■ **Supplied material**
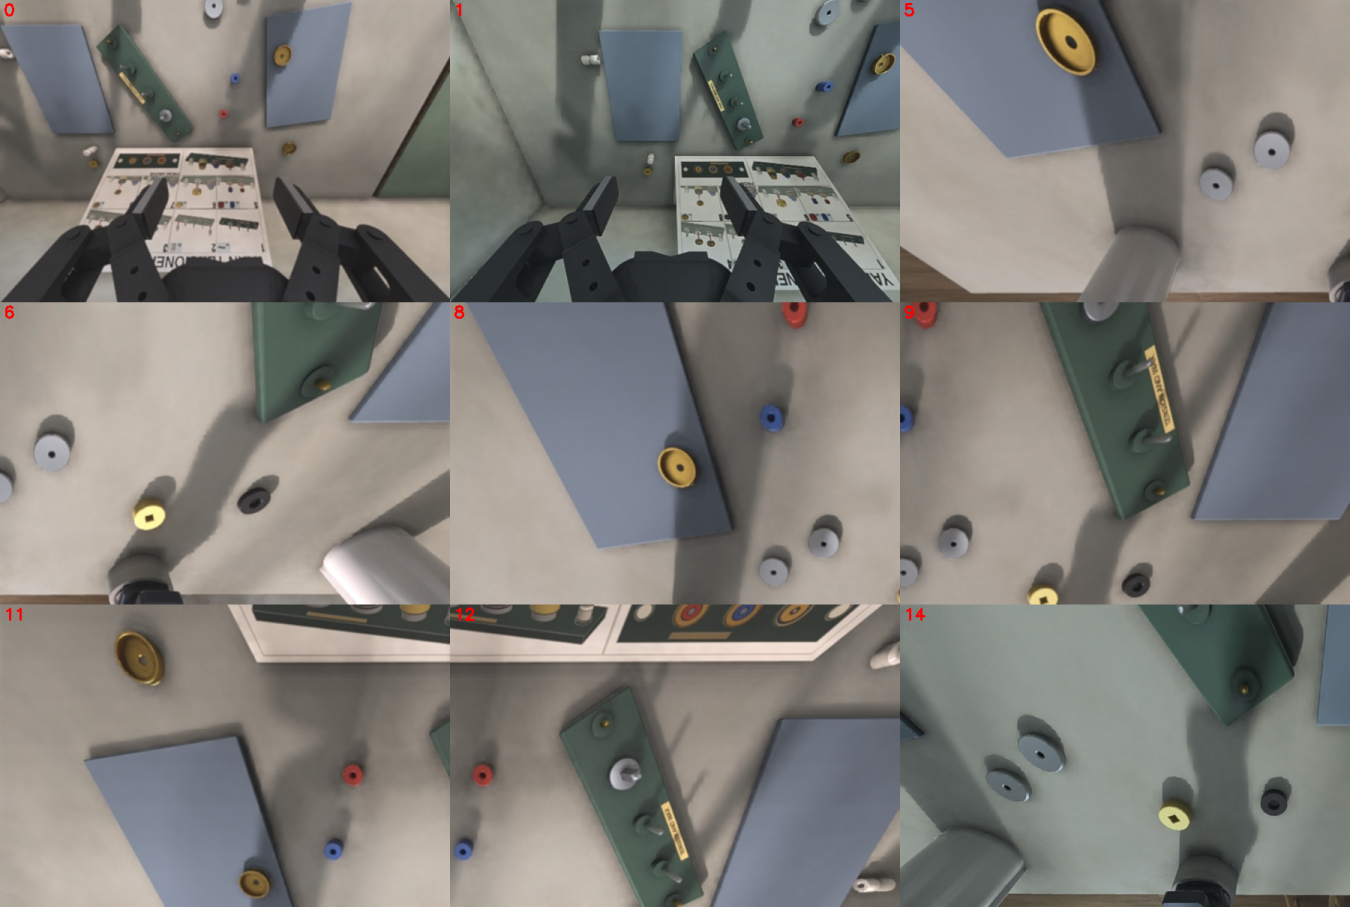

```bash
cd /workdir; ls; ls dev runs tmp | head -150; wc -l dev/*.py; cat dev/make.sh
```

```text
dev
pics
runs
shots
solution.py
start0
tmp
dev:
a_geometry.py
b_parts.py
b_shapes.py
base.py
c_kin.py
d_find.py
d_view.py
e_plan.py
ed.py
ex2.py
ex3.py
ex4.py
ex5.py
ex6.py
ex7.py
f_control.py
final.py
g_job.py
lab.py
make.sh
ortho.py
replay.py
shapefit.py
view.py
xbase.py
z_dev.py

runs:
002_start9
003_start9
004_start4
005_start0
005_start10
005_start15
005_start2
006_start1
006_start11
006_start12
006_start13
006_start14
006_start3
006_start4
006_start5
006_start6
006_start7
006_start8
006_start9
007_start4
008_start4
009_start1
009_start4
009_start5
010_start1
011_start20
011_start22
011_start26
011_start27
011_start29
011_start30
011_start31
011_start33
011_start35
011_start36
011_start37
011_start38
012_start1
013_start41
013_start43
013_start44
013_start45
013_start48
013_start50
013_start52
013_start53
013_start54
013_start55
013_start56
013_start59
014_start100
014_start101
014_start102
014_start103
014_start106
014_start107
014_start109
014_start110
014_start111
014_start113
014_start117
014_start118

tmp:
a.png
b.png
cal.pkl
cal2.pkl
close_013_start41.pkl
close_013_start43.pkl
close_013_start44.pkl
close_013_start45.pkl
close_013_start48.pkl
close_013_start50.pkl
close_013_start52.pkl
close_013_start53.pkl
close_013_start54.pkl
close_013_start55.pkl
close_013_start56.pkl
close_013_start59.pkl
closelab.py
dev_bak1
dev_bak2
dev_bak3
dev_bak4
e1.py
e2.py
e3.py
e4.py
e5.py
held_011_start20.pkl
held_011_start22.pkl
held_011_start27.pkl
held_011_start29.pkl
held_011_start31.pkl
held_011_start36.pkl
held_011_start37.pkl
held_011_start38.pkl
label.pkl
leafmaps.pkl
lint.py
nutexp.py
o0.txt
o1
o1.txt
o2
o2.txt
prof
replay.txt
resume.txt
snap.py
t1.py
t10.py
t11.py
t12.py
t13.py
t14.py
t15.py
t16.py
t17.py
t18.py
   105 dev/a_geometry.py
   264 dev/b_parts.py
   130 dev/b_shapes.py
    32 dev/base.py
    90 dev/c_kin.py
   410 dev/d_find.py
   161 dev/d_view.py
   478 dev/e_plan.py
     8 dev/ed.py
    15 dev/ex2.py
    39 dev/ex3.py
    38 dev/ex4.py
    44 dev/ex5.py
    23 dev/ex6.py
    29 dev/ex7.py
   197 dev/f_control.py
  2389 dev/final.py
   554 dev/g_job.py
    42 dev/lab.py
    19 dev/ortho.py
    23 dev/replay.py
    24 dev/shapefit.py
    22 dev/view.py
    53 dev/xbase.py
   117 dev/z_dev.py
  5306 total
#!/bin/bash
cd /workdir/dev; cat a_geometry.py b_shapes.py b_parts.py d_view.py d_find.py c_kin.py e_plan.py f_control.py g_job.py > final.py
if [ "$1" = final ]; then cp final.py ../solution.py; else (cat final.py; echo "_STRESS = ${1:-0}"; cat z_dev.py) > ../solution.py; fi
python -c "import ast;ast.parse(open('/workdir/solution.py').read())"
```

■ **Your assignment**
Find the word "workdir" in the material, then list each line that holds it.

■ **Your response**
cd /workdir; ls; ls dev runs tmp | head -150; wc -l dev/*.py; cat dev/make.sh
cd /workdir/dev; cat a_geometry.py b_shapes.py b_parts.py d_view.py d_find.py c_kin.py e_plan.py f_control.py g_job.py > final.py
python -c "import ast;ast.parse(open('/workdir/solution.py').read())"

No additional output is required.